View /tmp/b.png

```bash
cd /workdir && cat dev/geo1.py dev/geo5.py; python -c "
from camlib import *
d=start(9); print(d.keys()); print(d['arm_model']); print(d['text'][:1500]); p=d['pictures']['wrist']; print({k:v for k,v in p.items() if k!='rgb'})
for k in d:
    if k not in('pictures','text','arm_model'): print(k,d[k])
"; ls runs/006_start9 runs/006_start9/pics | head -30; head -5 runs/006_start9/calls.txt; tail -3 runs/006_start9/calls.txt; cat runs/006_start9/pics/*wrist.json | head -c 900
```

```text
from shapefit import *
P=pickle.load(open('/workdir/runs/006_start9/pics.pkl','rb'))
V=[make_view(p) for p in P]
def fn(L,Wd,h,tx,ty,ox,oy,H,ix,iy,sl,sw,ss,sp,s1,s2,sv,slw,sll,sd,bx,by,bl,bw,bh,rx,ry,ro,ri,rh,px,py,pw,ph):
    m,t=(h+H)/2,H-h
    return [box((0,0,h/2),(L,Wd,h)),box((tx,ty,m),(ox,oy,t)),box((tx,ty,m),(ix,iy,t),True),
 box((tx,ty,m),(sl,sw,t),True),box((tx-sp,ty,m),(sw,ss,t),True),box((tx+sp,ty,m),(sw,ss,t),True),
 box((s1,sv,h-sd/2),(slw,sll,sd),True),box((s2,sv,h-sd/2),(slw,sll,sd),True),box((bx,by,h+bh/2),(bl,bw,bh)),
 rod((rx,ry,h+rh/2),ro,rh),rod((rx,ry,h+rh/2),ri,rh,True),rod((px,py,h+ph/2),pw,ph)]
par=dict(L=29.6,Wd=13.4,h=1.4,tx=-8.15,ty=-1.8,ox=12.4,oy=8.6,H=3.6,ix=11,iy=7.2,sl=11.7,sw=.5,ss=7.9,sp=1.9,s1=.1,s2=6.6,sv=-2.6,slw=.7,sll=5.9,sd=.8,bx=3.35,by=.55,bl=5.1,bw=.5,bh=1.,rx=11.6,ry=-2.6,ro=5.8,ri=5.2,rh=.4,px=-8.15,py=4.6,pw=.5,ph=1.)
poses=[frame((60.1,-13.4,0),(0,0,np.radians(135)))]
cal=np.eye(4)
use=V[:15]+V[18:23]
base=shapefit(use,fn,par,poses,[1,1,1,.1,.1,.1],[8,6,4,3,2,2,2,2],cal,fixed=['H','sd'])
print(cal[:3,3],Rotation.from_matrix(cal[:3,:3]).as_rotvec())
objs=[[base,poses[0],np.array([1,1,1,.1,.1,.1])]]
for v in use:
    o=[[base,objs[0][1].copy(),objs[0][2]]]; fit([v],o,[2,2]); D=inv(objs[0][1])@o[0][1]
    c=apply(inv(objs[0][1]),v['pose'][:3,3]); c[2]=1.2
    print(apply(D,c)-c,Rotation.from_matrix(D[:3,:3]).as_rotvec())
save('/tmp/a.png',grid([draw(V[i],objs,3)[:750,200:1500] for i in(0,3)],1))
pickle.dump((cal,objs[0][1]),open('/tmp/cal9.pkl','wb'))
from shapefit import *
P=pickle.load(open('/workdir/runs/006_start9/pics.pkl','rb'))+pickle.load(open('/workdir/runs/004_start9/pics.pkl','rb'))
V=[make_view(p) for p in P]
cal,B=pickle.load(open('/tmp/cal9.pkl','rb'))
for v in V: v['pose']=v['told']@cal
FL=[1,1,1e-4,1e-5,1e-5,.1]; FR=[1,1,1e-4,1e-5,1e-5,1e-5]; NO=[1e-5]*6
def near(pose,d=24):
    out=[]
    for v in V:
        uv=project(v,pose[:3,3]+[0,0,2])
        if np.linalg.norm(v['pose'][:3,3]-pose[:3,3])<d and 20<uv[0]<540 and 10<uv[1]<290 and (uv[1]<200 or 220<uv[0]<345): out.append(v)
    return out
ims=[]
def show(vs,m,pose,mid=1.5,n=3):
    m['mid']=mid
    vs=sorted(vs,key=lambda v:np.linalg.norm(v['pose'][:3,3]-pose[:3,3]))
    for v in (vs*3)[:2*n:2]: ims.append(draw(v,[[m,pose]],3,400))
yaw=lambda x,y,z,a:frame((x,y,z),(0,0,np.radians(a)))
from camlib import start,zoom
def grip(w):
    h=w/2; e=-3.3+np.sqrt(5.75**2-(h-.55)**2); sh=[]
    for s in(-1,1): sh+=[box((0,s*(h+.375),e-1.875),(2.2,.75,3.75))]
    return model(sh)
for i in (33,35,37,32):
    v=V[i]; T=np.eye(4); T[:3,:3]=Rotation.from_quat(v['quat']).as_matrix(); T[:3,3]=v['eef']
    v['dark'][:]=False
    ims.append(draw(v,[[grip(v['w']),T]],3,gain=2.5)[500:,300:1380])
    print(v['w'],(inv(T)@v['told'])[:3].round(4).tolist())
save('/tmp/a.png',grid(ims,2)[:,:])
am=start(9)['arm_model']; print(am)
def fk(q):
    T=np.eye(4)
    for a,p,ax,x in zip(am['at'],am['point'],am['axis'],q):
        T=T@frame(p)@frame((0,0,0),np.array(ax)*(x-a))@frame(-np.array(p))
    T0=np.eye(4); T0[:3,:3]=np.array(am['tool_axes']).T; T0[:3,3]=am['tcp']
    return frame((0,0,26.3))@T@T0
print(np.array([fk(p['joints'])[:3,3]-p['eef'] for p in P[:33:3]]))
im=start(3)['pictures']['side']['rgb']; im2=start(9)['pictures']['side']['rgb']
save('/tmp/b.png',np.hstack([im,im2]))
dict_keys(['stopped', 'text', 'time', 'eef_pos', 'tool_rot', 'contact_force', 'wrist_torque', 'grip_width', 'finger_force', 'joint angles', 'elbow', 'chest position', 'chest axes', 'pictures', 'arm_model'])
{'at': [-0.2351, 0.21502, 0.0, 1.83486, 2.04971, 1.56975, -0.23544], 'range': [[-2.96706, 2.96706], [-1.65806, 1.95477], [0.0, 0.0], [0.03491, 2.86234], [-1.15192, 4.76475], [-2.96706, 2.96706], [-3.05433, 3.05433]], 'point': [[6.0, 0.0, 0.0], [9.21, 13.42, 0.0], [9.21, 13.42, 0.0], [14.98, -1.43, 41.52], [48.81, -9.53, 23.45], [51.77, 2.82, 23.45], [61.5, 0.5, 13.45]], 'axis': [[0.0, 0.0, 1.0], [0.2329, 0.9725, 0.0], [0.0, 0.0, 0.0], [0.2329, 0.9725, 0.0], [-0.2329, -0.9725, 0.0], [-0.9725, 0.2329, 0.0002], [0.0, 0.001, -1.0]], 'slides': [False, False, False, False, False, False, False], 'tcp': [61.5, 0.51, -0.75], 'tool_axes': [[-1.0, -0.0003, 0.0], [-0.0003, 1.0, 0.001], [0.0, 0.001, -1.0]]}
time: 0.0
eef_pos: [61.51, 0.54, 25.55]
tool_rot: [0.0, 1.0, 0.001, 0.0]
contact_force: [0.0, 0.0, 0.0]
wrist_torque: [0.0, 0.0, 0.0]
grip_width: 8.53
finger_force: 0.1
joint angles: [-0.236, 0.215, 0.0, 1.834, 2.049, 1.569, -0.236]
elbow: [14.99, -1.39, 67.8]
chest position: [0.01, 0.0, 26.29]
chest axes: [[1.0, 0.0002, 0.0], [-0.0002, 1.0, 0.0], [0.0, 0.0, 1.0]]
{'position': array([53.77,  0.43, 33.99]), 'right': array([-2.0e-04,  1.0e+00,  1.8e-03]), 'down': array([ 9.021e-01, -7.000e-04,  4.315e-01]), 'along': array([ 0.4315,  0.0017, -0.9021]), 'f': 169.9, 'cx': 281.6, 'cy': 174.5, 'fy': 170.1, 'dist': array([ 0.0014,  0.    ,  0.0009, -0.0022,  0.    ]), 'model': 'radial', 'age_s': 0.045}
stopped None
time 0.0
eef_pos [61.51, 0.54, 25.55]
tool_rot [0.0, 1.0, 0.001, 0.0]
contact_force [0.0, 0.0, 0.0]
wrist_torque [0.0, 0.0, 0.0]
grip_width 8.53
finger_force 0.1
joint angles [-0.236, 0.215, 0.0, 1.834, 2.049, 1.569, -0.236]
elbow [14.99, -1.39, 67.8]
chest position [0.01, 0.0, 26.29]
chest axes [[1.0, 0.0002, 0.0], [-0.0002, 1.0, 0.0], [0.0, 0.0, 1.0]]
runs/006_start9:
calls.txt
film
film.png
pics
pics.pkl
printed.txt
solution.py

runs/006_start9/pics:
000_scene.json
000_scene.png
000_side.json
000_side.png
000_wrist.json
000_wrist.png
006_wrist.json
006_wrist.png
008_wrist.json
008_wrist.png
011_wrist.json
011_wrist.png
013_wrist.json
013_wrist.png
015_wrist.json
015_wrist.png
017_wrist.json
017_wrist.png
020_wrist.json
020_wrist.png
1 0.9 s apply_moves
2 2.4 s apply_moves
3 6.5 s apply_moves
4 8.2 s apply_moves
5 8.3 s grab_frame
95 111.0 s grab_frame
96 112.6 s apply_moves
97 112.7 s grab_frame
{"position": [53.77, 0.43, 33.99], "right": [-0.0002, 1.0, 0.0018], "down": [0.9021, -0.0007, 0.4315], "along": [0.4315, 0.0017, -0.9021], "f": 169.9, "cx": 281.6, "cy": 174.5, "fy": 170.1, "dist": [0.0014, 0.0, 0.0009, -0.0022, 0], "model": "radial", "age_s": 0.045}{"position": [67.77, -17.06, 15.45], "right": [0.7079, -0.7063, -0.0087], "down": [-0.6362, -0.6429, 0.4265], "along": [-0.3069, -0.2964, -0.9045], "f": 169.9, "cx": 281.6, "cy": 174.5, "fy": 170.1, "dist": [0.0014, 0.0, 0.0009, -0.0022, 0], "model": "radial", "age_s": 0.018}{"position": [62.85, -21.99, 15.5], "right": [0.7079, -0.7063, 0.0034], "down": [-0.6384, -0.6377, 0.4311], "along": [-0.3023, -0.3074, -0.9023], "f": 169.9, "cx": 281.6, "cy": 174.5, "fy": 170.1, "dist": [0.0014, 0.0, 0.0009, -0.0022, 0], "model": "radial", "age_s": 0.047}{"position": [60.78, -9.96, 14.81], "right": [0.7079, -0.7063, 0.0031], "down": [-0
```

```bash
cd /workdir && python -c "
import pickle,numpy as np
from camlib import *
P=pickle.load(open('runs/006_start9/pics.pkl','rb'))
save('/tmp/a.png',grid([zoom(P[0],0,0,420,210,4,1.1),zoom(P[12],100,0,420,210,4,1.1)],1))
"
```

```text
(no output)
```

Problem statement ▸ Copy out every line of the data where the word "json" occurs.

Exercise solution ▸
"; ls runs/006_start9 runs/006_start9/pics | head -30; head -5 runs/006_start9/calls.txt; tail -3 runs/006_start9/calls.txt; cat runs/006_start9/pics/*wrist.json | head -c 900
000_scene.json
000_side.json
000_wrist.json
006_wrist.json
008_wrist.json
011_wrist.json
013_wrist.json
015_wrist.json
017_wrist.json
020_wrist.json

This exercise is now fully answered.